Ryder, a specialist in the worldwide program to reintroduce the Przewalksi’s horse to its native Mongolian habitat, expressed gratification at the response of the students, especially at their rapt attention during his detailed explanation of genetic application to captive breeding. He included chromosomal studies, introgression, genetic load and other concepts difficult to understand but vital to successful conservation.
“I worked real hard in putting together the presentation and it all becomes worthwhile when you get the response,” Ryder said.
In his talks, the geneticist stressed that the rapid disappearance of tropical rain forests and other habitats harboring numerous species represents a severe threat to the planet’s future biological diversity. He noted that species elimination occurs not just in South America or in Africa, but in the backyard canyons and coastal sage of San Diego County as well, where development takes precedence over conservation.
Ryder pointed out to students that more than 800 species of mammals alone already have been identified as candidates for breeding intervention by zoos and contrasted that sobering fact with the less than 40 breeding programs now being funded by zoos cooperating worldwide.
The protection of animals and ecosystems “is a societal issue and requires citizen participation, not just the word of scientists saying what is right and what is wrong,” Ryder said. For that reason, Ryder said, he is irritated that his new seminar may be a victim of budget cuts.

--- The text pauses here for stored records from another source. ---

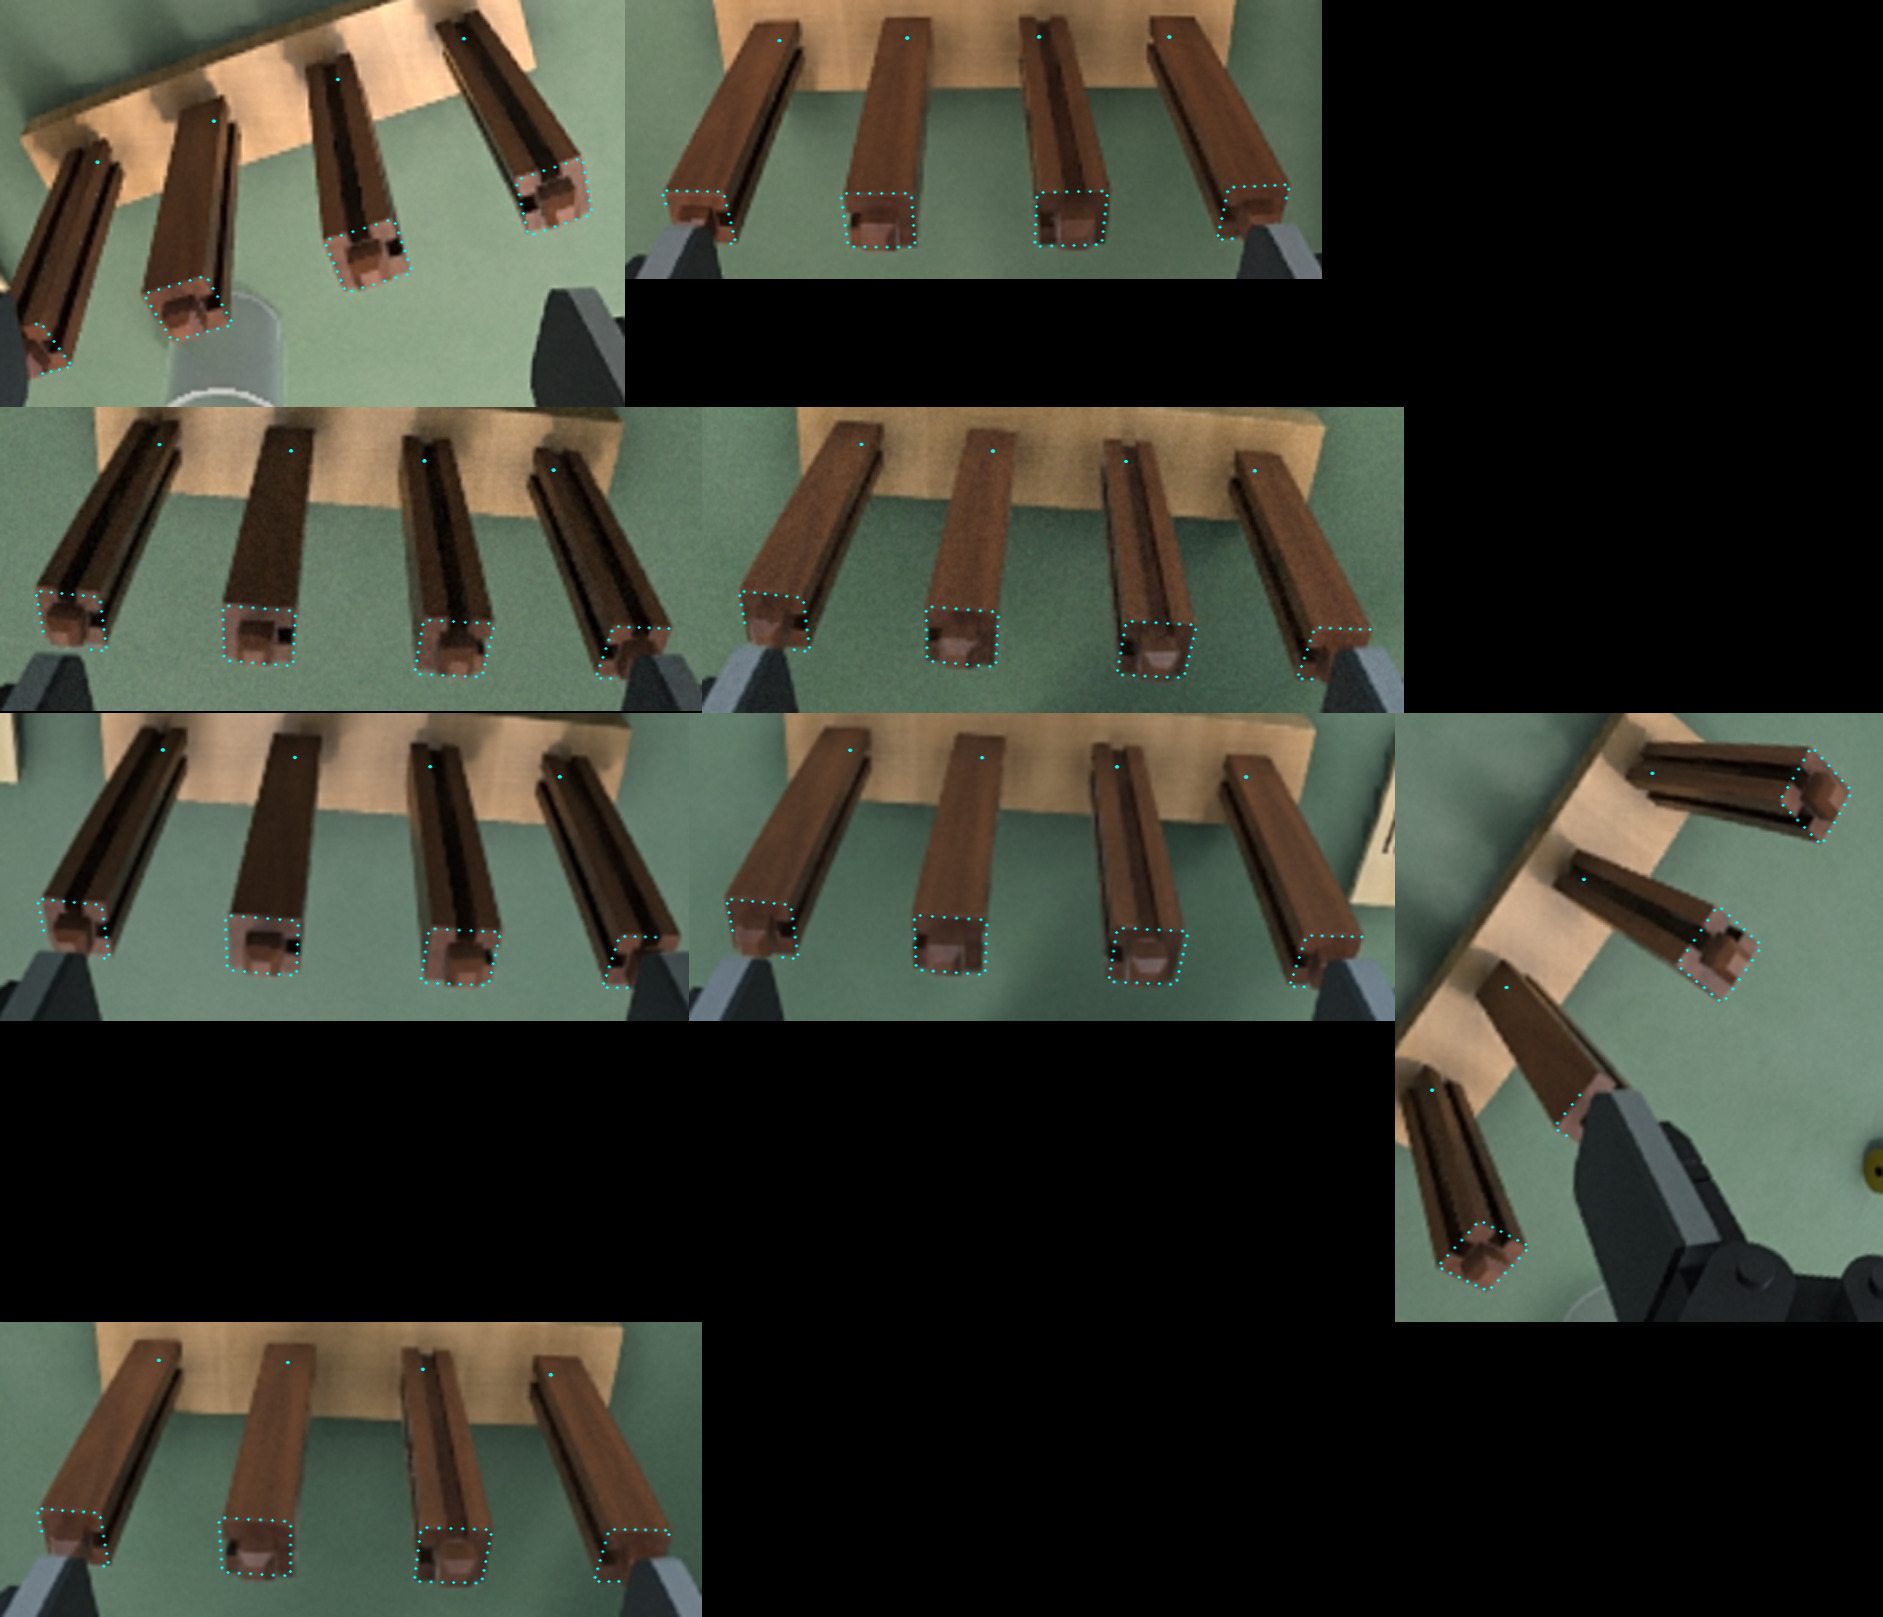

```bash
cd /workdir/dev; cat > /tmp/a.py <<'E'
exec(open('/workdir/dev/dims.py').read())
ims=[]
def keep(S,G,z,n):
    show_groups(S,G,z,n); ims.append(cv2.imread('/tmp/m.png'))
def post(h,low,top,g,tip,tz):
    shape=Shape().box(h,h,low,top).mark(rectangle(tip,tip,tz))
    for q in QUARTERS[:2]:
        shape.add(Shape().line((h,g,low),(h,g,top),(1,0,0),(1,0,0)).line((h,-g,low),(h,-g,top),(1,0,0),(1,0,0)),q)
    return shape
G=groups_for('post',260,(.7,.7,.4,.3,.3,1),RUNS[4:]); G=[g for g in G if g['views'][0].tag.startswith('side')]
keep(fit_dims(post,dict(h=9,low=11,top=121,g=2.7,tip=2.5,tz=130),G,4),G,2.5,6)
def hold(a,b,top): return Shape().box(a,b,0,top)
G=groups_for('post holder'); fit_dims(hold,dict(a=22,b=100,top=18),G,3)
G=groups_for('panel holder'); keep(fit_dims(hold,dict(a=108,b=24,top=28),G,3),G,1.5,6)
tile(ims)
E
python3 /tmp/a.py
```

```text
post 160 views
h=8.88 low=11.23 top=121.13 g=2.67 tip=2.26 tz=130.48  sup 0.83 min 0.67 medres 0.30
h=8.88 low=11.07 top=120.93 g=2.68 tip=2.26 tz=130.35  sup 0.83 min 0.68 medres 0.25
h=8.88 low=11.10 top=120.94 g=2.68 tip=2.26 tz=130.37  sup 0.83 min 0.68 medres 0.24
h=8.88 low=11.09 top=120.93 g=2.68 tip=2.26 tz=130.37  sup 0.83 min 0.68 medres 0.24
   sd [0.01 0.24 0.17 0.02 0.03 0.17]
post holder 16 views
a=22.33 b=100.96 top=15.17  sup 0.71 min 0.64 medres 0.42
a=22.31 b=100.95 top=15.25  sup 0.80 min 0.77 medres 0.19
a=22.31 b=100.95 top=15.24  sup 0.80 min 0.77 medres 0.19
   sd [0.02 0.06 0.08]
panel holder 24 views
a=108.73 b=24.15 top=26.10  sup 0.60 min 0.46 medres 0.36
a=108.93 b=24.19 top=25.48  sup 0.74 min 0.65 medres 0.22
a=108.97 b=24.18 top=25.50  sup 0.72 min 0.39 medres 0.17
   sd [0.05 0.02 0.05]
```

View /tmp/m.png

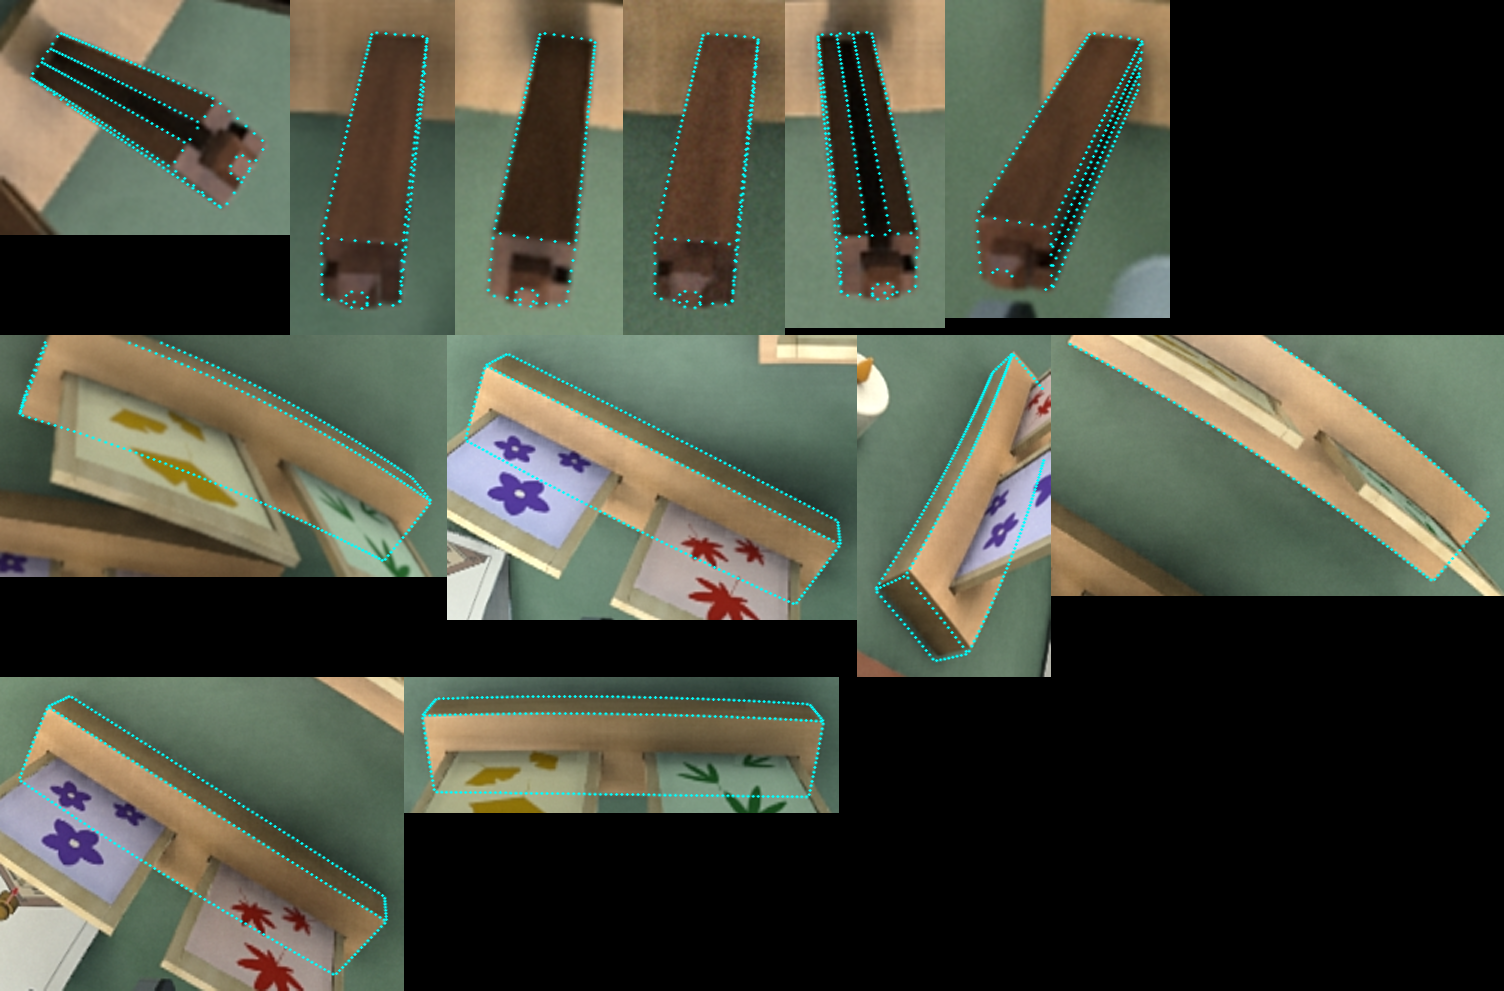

Gompers teacher Paul Anderson already has plans for the students to follow up on the seminar by “adopting” a species and working up a theoretical process, using the genetic concepts they have learned, to breed and conserve it. Anderson might have the students “adopt” an ecosystem as well.
“These seminars always have the stigma of elitism attached to them,” Anderson said, “which I think is wrong. There is nothing wrong with making these students think.”
Pat Sumi, an educational consultant who sets up the outside seminars for the school district, said that, through the program, teachers meet experts in many fields who often are asked to speak to other classes, ones not labeled as gifted or advanced.
“GATE affects a lot of kids” in addition to those officially identified as such, Sumi said.
As to the future, she said, “I just don’t know what we will do.”
The entire outside seminar program costs $10,000, but it also depends on transportation and other associated budgets that also are expected to be trimmed in next year’s school district budget. The district is $10.5 million short of the funds it needs to continue current programs at the same level for the 1987-88 school year.
Hearings on the many proposed cuts continue at 3:30 p.m. today at district headquarters, 4100 Normal St.